Department of Public Health Sciences, University of Rochester Medical Center, Rochester, NY, USA.
Department of Pediatrics, University of Rochester Medical Center, Rochester, NY, USA.
Environ Res. 2024 Nov 1;260:119639. doi: 10.1016/j.envres.2024.119639. Epub 2024 Jul 19.
Air pollution exposure during pregnancy has been associated with numerous adverse pregnancy, birth, and child health outcomes. One proposed mechanism underlying these associations is maternal immune activation and dysregulation. We examined associations between PM and NO exposure during pregnancy and immune markers within immune function groups (TH1, TH2, TH17, Innate/Early Activation, Regulatory, Homeostatic, and Proinflammatory), and examined whether those associations changed across pregnancy.
In a pregnancy cohort study (n = 290) in Rochester, New York, we measured immune markers (using Luminex) in maternal plasma up to 3 times during pregnancy. We estimated ambient PM and NO concentrations at participants' home addresses using a spatial-temporal model. Using mixed effects models, we estimated changes in immune marker concentrations associated with interquartile range increases in PM (2.88 μg/m) and NO (7.82 ppb) 0-6 days before blood collection, and assessed whether associations were different in early, mid, and late pregnancy.

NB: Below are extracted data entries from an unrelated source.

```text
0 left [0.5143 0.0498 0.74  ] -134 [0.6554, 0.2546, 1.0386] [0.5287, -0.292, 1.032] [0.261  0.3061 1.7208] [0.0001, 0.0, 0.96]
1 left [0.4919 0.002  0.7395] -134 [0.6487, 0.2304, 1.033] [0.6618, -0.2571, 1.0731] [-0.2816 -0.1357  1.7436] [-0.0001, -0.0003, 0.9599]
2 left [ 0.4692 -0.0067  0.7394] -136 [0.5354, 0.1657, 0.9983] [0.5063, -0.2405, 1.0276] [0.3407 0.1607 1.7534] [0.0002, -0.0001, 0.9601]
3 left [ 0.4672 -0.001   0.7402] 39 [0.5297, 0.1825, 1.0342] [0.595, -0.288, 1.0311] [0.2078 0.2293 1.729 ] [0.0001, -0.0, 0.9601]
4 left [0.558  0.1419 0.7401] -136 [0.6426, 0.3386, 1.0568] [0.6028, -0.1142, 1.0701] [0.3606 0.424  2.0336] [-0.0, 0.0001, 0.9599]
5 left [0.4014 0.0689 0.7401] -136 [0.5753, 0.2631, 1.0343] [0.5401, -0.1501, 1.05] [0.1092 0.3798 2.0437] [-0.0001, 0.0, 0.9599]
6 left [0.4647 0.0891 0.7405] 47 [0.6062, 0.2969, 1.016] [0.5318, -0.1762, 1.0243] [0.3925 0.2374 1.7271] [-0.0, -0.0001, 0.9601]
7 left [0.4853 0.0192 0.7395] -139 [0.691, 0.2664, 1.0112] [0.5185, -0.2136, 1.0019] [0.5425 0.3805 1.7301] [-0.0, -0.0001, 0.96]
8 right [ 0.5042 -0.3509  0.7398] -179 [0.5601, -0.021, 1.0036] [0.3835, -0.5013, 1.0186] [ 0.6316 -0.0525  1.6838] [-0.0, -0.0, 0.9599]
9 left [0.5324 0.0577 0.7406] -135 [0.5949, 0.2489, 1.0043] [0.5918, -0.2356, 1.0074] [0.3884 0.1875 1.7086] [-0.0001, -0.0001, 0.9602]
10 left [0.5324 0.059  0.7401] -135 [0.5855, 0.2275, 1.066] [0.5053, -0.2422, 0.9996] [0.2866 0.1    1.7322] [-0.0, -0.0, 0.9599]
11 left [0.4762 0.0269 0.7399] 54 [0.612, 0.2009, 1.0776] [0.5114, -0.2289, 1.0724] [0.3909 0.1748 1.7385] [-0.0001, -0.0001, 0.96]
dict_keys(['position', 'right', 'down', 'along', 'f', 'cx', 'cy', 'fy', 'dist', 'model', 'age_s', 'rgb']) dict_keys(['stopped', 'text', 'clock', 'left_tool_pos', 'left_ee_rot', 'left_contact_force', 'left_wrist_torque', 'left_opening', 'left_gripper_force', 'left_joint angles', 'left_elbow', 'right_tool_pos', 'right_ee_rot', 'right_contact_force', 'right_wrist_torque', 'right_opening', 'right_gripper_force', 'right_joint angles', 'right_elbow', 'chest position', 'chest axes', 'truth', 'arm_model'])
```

Increased NO concentrations were associated with higher maternal immune markers, with associations observed across TH1, TH2, TH17, Regulatory, and Homeostatic groups of immune markers. Furthermore, the largest increases in immune markers associated with each 7.82 ppb increase in NO concentration were in late pregnancy (e.g., IL-23 = 0.26 pg/ml, 95% CI = 0.07, 0.46) compared to early pregnancy (e.g., IL-23 = 0.08 pg/ml, 95% CI = -0.11, 0.26).
Results were suggestive of NO-related immune activation. Increases in effect sizes from early to mid to late pregnancy may be due to changes in immune function over the course of pregnancy. These findings provide a basis for immune activation as a mechanism for previously observed associations between air pollution exposure during pregnancy and reduced birthweight, fetal growth restriction, and pregnancy complications.
孕期暴露于空气污染与多种不良妊娠、分娩和儿童健康结局有关。这些关联的一个潜在机制是母体免疫激活和失调。我们研究了孕期 PM 和 NO 暴露与免疫功能群(TH1、TH2、TH17、先天/早期激活、调节、平衡和促炎)内免疫标志物之间的关系,并研究了这些关系在孕期是否发生变化。
在纽约罗切斯特的一项妊娠队列研究(n=290)中,我们在孕期最多 3 次测量了母亲血浆中的免疫标志物(使用 Luminex)。我们使用时空模型估计了参与者家庭住址的环境 PM 和 NO 浓度。使用混合效应模型,我们估计了与血液采集前 0-6 天内 PM(2.88μg/m)和 NO(7.82ppb)的四分位距增加相关的免疫标志物浓度的变化,并评估了这些关联在妊娠早期、中期和晚期是否不同。
NO 浓度的升高与较高的母体免疫标志物相关,这种关联在 TH1、TH2、TH17、调节和平衡免疫标志物组中都存在。此外,与每增加 7.82ppb 的 NO 浓度相关的最大免疫标志物增加出现在晚期妊娠(例如,IL-23=0.26pg/ml,95%CI=0.07,0.46),而不是早期妊娠(例如,IL-23=0.08pg/ml,95%CI=-0.11,0.26)。
结果提示存在与 NO 相关的免疫激活。从妊娠早期到中期到晚期,效应大小的增加可能是由于孕期免疫功能的变化。这些发现为免疫激活作为孕期暴露于空气污染与降低出生体重、胎儿生长受限和妊娠并发症之间已观察到的关联的机制提供了依据。